Coinbase Poised to Make Final Pitch in Bid to Kill SEC Accusations Quickly
Coinbase Global Inc. (COIN) is set to make its final case on Tuesday that a judge should spring it from the clutches of the U.S. Securities and Exchange Commission (SEC) in its unregistered-securities dispute.
In Coinbase’s last word on its motion to get the accusations tossed before trial, a person familiar with the plan said the company will double down on familiar arguments: The SEC hasn’t demonstrated the transactions were investments contracts (and thus, securities), because it hasn’t shown any actual contracts existed, and the SEC is violating the “major questions doctrine” that basically holds that federal agencies have no business regulating novel areas that are awaiting congressional action.
After Coinbase’s Tuesday filing deadline, Judge Katherine Polk Failla of the U.S. District Court for the Southern District of New York will have the full arguments from both sides. The judge – who has signaled some skepticism of SEC arguments – will weigh whether Coinbase is irrefutably correct or that there’s merit in the SEC’s contention that the idea of an investment contract is broader than a traditional, signed agreement. If she’s strongly moved by Coinbase’s legal argument, she can dismiss the case, though getting a government enforcement action thrown out at this stage is usually a longshot.
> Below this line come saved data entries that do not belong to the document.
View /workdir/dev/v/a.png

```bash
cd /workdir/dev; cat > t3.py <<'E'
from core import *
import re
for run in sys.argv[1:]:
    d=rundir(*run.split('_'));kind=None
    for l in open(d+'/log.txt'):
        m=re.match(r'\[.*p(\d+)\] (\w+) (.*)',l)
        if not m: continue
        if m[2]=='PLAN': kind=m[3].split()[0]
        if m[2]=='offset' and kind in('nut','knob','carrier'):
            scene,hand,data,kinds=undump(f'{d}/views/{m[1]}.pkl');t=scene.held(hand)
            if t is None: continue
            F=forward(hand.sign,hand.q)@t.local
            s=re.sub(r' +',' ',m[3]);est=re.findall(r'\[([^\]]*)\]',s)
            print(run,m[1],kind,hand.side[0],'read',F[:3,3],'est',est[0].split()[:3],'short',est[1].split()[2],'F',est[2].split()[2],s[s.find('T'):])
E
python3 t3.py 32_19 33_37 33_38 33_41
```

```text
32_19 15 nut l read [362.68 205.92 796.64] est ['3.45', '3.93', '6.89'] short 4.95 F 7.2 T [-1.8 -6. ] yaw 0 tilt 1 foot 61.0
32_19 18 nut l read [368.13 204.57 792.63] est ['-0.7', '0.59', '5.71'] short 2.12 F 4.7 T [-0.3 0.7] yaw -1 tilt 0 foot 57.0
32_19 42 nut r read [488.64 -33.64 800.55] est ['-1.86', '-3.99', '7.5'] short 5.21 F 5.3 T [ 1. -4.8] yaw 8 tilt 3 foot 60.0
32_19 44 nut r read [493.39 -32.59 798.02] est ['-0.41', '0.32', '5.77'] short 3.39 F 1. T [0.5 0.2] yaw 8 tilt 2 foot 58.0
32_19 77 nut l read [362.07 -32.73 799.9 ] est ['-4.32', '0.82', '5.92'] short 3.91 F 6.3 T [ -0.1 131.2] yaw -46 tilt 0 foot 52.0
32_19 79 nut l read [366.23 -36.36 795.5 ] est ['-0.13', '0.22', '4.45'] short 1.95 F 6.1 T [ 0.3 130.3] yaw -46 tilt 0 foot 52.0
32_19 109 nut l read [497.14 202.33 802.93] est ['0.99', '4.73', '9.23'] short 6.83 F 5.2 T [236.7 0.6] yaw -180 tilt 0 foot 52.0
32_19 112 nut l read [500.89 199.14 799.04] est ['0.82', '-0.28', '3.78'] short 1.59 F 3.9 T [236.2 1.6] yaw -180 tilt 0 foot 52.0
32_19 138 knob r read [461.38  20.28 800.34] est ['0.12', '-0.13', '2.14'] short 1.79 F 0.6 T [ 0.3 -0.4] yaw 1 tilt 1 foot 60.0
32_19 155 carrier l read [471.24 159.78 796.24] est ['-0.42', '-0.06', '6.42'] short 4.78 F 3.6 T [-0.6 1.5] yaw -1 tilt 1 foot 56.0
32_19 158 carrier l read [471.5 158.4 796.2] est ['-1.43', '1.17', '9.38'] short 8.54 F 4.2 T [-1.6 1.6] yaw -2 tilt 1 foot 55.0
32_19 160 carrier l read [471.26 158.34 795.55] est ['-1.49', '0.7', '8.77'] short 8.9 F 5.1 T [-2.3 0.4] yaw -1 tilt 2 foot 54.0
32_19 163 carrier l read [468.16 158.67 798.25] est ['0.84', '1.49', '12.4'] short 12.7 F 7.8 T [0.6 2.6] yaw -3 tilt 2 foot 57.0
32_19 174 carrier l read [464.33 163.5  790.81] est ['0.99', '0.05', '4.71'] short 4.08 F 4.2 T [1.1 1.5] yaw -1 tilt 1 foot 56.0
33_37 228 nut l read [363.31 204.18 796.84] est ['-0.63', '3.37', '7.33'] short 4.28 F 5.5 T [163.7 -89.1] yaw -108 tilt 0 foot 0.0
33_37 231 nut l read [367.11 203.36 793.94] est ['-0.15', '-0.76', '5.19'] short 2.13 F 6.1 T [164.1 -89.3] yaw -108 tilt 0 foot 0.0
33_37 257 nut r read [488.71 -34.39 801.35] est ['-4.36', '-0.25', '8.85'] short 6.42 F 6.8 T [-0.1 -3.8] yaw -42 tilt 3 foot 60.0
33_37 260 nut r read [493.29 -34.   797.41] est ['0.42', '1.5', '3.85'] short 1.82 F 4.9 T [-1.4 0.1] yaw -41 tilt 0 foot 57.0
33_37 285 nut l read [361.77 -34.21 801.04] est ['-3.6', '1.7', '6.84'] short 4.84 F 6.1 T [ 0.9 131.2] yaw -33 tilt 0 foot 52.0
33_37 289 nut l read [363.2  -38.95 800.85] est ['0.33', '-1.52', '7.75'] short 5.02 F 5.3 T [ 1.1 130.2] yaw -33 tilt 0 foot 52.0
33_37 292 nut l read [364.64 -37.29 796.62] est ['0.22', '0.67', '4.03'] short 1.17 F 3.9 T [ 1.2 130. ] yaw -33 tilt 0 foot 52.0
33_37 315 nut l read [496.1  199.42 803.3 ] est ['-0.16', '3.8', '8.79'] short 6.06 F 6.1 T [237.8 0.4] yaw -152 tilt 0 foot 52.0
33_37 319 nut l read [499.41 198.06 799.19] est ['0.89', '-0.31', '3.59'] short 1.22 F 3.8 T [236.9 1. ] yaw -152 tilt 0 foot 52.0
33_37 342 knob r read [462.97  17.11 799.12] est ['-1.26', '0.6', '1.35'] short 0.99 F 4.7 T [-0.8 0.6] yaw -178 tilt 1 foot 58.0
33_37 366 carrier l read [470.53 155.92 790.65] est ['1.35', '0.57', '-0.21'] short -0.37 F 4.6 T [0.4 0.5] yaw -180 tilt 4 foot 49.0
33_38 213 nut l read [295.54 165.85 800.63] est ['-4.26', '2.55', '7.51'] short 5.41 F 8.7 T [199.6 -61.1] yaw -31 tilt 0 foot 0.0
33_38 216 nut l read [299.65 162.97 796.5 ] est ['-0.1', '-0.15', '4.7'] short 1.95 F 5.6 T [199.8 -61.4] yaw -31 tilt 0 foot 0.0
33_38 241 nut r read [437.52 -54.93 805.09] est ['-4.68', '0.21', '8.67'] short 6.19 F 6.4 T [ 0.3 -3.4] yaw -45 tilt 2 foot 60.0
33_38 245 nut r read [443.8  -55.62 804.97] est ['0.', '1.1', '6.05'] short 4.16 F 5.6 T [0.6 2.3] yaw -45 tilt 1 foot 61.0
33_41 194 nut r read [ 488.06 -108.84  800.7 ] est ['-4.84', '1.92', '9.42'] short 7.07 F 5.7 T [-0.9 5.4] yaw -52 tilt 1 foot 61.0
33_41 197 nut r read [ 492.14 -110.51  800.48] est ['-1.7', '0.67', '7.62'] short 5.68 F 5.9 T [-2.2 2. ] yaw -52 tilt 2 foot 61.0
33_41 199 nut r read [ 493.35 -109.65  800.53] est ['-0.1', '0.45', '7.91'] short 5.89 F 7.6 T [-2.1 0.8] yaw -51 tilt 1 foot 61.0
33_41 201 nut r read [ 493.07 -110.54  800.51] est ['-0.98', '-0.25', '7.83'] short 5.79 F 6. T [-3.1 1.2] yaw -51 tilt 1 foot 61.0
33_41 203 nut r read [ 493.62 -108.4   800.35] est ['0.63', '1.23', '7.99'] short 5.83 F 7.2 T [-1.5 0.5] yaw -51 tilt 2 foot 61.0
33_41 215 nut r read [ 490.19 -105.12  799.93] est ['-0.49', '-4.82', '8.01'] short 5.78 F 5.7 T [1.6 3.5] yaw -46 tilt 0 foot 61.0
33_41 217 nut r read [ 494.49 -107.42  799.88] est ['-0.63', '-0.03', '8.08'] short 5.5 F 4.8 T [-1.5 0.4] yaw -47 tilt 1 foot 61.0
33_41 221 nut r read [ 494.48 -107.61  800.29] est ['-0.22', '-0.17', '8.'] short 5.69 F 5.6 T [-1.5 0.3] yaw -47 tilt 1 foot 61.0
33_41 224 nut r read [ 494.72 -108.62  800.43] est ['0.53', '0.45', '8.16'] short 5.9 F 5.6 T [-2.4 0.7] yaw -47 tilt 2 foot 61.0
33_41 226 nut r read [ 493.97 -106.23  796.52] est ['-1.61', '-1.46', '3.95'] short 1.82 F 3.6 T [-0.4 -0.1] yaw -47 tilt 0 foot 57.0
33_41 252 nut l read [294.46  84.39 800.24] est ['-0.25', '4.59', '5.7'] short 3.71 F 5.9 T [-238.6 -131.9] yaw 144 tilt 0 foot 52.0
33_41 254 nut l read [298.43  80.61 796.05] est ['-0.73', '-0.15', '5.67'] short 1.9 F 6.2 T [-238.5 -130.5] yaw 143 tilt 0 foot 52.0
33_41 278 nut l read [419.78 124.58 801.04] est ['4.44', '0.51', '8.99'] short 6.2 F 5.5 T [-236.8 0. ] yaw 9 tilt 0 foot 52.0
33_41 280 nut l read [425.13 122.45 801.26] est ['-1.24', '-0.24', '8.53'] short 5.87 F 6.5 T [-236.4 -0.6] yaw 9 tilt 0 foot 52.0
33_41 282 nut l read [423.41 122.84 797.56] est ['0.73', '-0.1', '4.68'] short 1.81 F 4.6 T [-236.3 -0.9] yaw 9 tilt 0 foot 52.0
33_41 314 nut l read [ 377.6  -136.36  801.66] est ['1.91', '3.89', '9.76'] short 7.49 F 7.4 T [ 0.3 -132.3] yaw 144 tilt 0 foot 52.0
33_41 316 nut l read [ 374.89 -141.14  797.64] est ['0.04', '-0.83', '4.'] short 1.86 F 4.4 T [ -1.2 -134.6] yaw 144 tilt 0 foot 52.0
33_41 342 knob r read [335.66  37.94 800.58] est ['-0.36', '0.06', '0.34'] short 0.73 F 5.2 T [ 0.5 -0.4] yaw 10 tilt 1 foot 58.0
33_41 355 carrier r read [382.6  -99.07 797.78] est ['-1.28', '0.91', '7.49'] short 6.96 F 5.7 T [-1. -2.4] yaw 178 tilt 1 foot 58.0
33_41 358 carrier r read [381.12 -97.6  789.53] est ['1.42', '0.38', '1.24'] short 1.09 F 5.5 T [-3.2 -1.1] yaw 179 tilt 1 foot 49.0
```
The agency had originally targeted Coinbase with an enforcement action in June, and it represents one of the clearest confrontations between the U.S. securities regulator and the crypto industry, represented by a publicly listed U.S. company that’s one of the biggest digital assets exchanges. The case’s outcome could change the course of the industry in the U.S.
“This is an extremely important case for, not just the cryptocurrency industry, but for the future of digital assets in America,” said Jason Gottlieb, a lawyer who works with crypto clients at Morrison Cohen in New York.
Howey test
Coinbase’s motion to get an early judgment argued that the SEC is well out of bounds, but the agency responded that the so-called Howey test that legally determines whether something is a security is very flexible and is meant to be widely interpreted. If investors expected profit from a project, that’s a central factor, agency officials including Chair Gary Gensler have said.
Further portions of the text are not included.